8    For the reasons explained below I have dismissed the application and ordered Ms Finch to pay the respondents’ costs of the application.

THE RECUSAL APPLICATION

9    In her reply submissions Ms Finch requests that the Court “consider the referral of the Applicant’s application to an alternate justice of the Court” and submits that “a fair/reasonable observer may form a view that there might be a reasonable apprehension of bias, and thus not determine the application impartially”. I shall treat this as an application for recusal.

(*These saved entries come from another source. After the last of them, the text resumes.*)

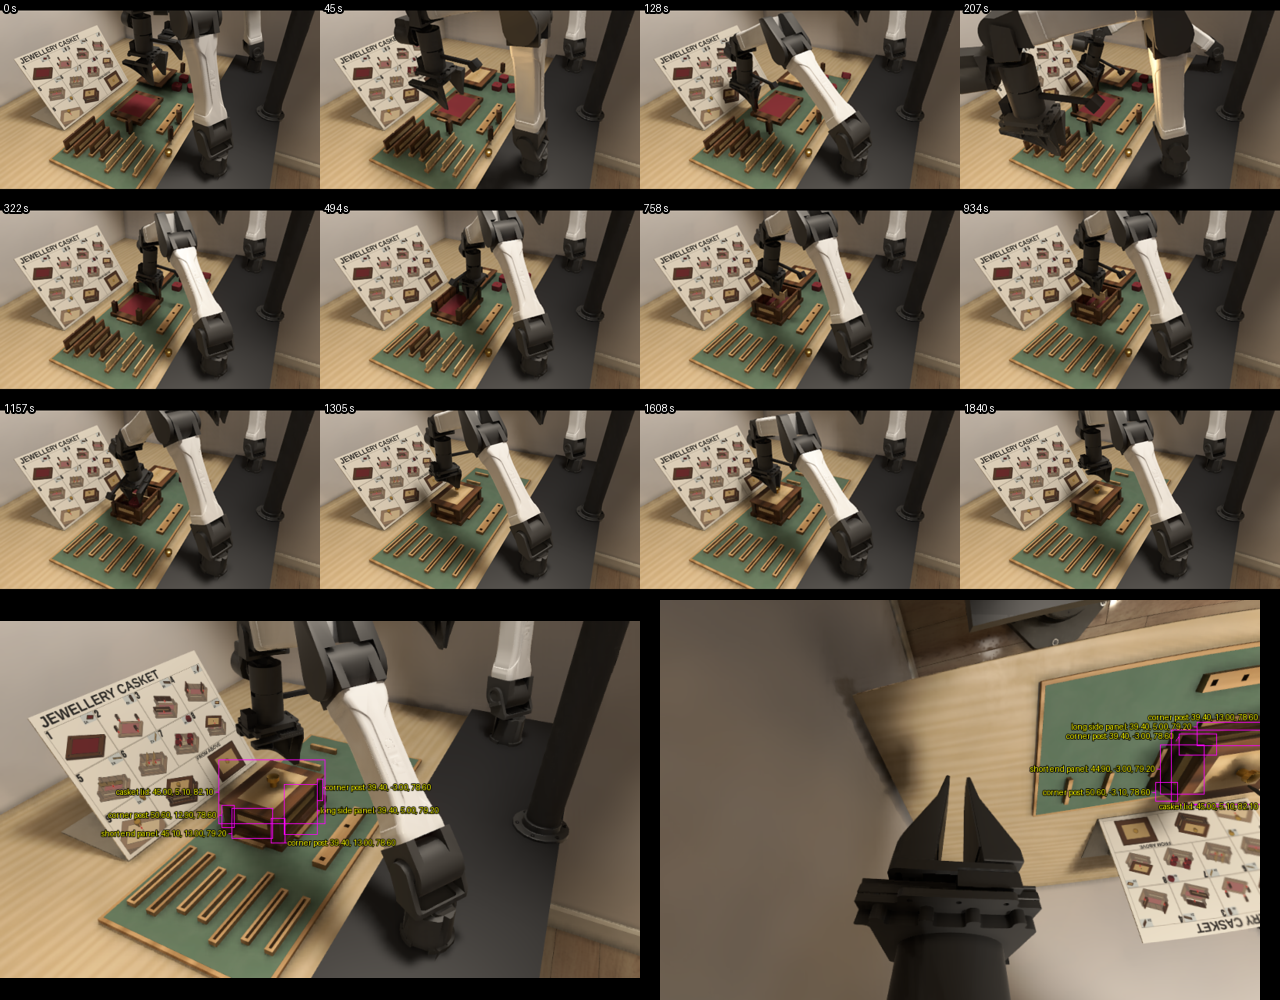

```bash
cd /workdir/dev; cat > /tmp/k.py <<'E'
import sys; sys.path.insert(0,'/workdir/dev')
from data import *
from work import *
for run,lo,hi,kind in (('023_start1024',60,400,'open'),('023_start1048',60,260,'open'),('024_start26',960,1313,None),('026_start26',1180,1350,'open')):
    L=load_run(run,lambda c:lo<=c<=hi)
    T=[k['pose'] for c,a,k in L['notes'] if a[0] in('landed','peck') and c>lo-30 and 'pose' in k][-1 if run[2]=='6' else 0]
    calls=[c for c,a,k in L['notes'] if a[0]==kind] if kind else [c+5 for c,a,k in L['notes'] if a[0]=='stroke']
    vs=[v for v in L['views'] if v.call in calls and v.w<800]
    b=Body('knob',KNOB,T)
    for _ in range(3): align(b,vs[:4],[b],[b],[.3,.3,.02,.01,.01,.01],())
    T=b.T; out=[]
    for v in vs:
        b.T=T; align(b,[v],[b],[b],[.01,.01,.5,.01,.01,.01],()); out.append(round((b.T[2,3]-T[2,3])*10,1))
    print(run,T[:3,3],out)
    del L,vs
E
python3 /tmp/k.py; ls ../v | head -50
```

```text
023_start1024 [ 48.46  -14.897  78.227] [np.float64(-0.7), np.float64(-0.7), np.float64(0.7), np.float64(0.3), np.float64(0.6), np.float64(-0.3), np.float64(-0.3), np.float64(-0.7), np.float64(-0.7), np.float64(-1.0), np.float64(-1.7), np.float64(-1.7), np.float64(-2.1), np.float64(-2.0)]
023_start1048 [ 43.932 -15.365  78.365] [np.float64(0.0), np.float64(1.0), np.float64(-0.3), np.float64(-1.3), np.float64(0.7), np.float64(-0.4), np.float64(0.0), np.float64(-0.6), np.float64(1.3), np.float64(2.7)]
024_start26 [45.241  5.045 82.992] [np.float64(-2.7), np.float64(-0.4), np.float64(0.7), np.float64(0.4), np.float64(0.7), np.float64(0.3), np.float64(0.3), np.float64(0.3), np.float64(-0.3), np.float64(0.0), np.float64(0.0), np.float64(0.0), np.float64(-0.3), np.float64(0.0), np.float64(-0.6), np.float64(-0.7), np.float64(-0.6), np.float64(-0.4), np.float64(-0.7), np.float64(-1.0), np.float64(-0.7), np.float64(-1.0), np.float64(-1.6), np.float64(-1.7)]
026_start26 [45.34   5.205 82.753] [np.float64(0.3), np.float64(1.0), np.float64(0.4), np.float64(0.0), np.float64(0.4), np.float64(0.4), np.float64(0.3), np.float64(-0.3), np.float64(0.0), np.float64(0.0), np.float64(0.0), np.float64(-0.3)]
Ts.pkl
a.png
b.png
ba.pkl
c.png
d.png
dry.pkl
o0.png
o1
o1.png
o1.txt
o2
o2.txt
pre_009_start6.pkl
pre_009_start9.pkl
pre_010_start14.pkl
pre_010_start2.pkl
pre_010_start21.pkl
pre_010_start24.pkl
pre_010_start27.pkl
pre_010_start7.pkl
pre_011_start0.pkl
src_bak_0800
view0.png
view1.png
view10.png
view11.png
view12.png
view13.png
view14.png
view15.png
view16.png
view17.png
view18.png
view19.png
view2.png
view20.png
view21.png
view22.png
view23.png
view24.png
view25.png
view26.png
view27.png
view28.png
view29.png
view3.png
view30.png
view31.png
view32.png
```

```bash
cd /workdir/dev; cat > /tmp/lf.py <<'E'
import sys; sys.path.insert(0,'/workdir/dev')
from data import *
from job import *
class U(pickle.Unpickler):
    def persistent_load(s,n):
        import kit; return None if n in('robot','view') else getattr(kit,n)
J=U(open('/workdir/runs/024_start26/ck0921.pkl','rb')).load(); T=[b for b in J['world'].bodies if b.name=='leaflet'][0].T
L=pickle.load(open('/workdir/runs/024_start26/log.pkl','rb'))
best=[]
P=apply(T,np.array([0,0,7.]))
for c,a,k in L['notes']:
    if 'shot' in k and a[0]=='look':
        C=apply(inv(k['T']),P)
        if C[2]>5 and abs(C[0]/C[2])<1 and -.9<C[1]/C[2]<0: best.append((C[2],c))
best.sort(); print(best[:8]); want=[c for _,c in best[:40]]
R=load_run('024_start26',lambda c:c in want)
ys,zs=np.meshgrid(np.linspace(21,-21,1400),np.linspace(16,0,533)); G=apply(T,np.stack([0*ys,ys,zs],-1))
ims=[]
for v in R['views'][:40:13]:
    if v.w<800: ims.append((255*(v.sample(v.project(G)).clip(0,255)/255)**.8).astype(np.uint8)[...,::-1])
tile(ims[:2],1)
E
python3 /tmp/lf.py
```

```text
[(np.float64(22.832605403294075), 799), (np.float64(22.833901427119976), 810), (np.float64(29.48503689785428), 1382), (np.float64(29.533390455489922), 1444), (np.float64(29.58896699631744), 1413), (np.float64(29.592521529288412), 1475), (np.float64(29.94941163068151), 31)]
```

10    The reply submissions set out the following grounds for recusal:

(a)    the Respondents have relied upon Justice Murphy making adverse findings against the Applicant via reasons for the orders given on 5 May 2015, via their Outline of Submissions at p22(b);

(b)    the events/matters raised via the application, including the ones above, extensively involve Justice Murphy previously making decisions/mentions in the matter and of [sic] which may be deemed contentious;

(c)     Justice Murphy via email sought the Respondents legal representatives prepare and file an affidavit and exhibit certain evidence, which then was relied upon adversely against the Applicant; and

(d)     Justice Murphy via email whilst reminding the Respondents legal representatives of the date for filing their response, advising if they desire they may challenge whether leave should be granted to the Applicant to amend her application.

(Footnotes omitted.)

11    The test to be applied in an application for recusal for apprehended bias is whether a fair-minded lay observer might reasonably apprehend that the judge might not bring an impartial and unprejudiced mind to the resolution of the question the judge is required to decide: Michael Wilson & Partners Limited v Nicholls (2011) 244 CLR 427; [2011] HCA 48 at [31] (Gummow ACJ, Hayne, Crennan and Bell JJ).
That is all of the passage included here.